In its return of income for the year ended 30 June 1972 a proprietary company which carried on the business of subdivision designers and planners (i.e. it employed land surveyors and persons associated with survey work) set out that its deductible expenditure included $20,000 which was a retirement allowance paid by it to an employee/director in the year which ended on 30 June 1972.

2. The Commissioner adjusted the income as returned by allowing as a deduction $8,060 in lieu of $20,000 and a notice of assessment issued accordingly. The taxpayer objected thereto; the Commissioner decided to disallow the objection; that decision was referred to this Board for review. (This reference is the counterpart of Case M56,
80 ATC 369 by the recipient of that sum of $20,000. It may also be noted that the Board has no knowledge of the contents of a Div. 7 assessment for the year in issue, or whether in fact one did issue.)

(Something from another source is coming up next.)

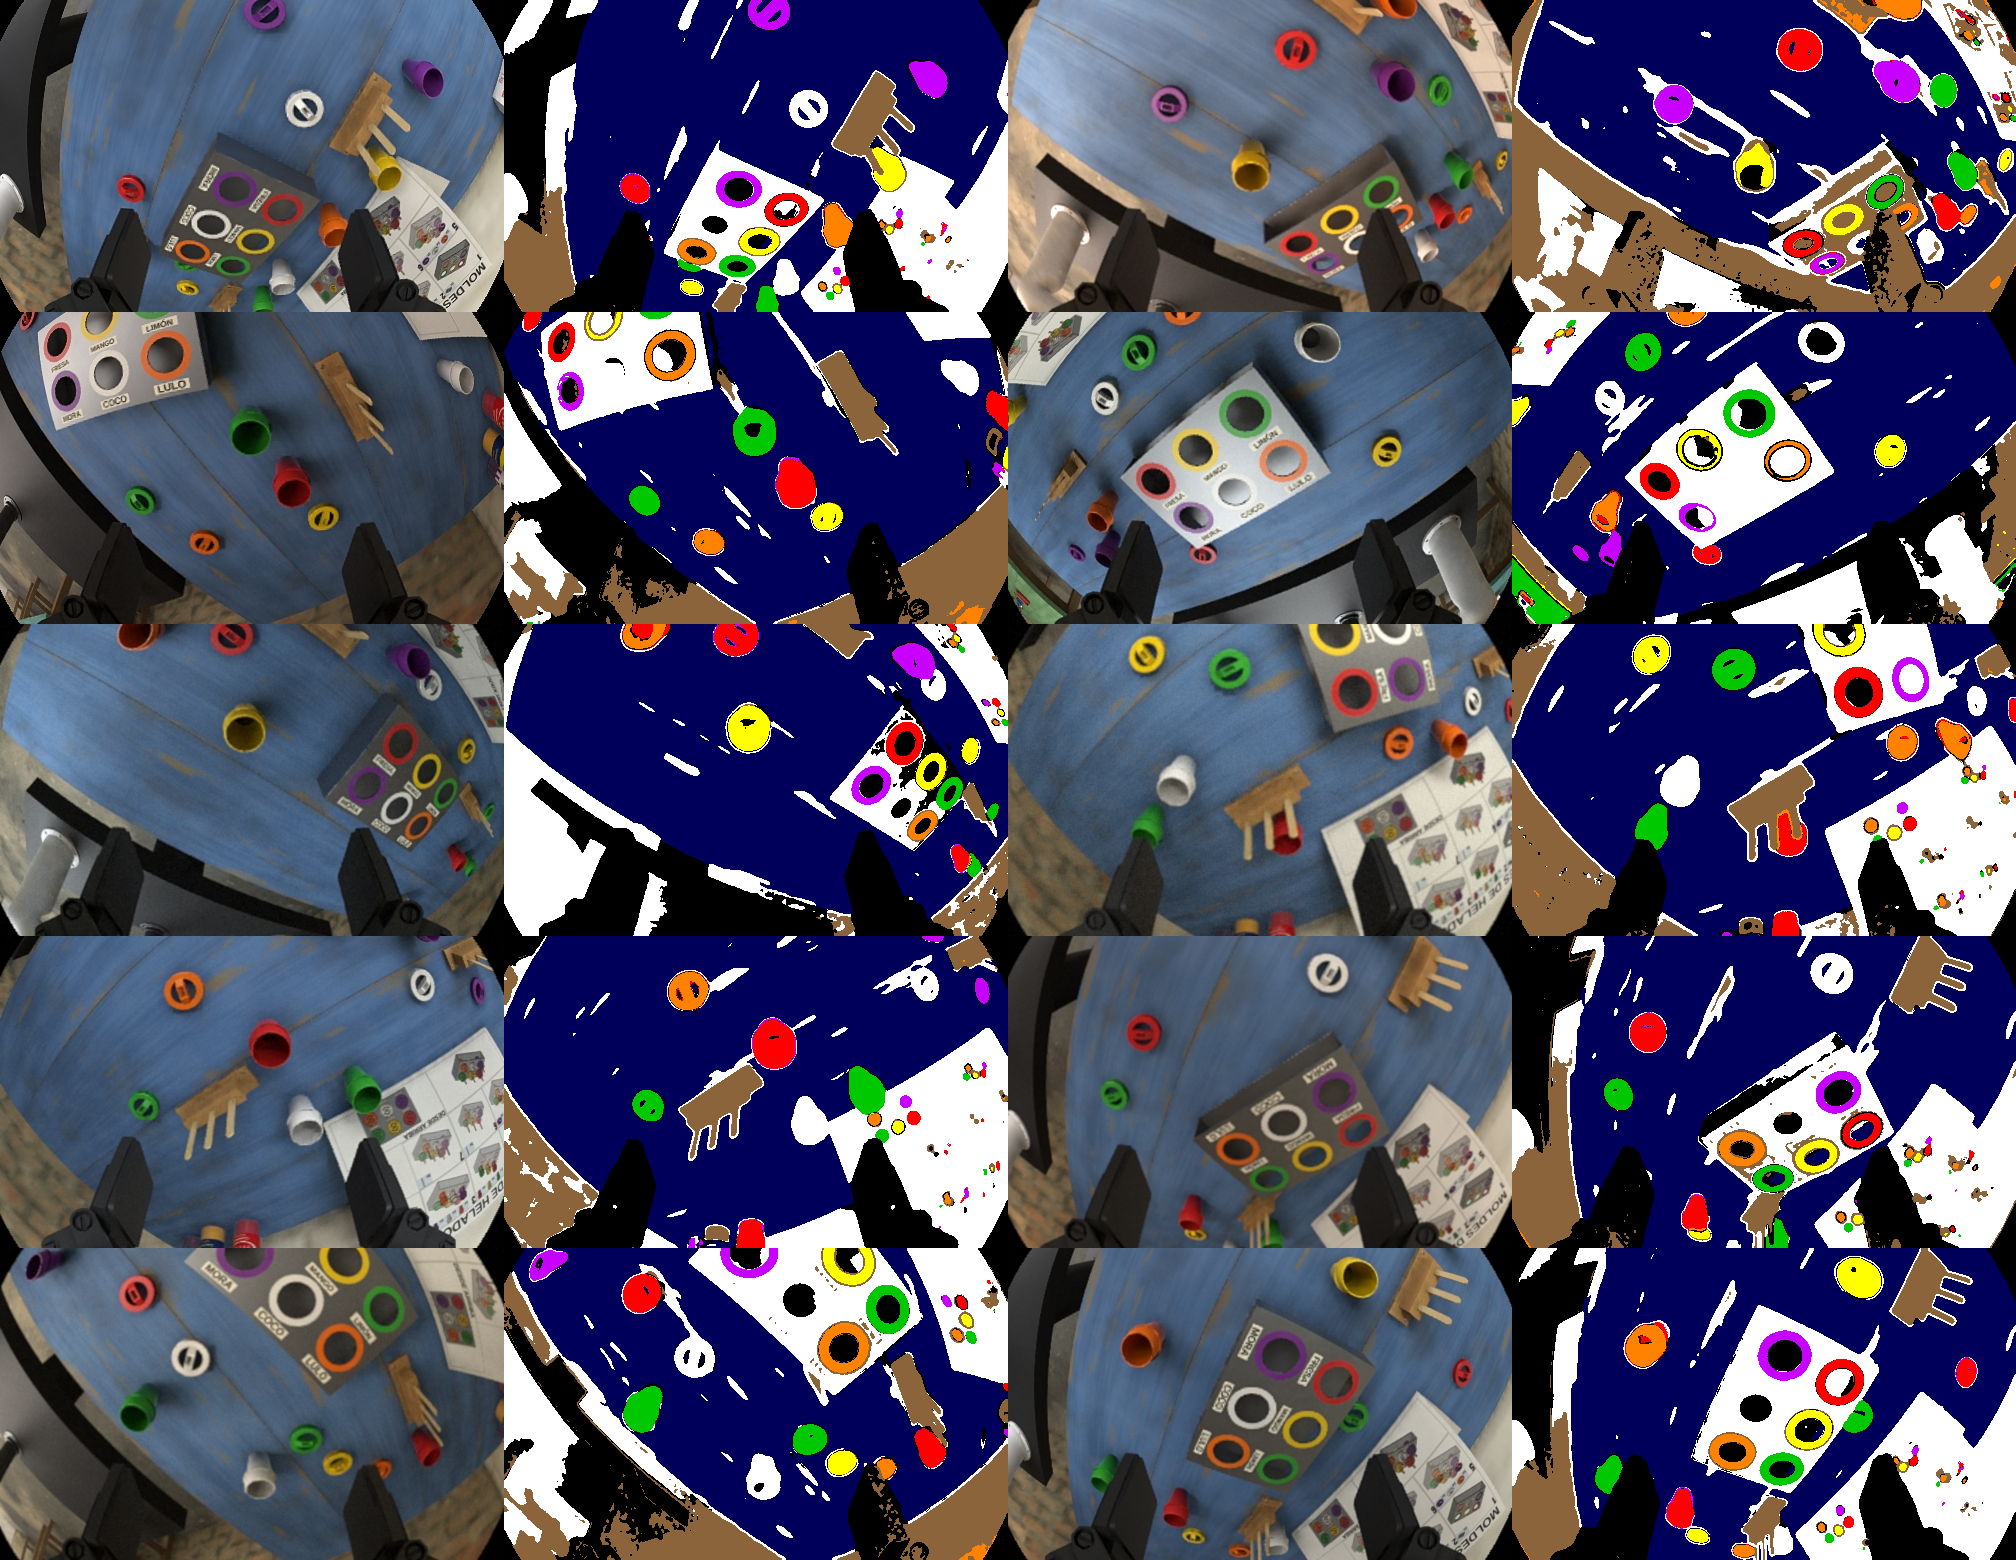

3. The reg. 35(1) statement sets out that of the amount of $20,000, paid as a retiring allowance, $11,940 is not an allowable deduction because, in the opinion of the Commissioner formed under sec. 109 of the Income Tax Assessment Act, it exceeded an amount ( scil . $8,060) which is considered reasonable. Thus the Commissioner indicates that he made no reduction under the ``good faith'' provision in sec. 78(1)(c), or if it be relevant under sec. 51(1).

4. On the hearing of the present reference the accountant who acted as representative of the taxpayer did not call parol evidence but (with the tacit consent of the Commissioner's representative) tendered as an exhibit the transcript of evidence and all documents which became exhibits in the said counterpart reference.

5. The accountant was a witness in the said counterpart reference and (by consent of the parties) had been present in the Board room throughout the hearing.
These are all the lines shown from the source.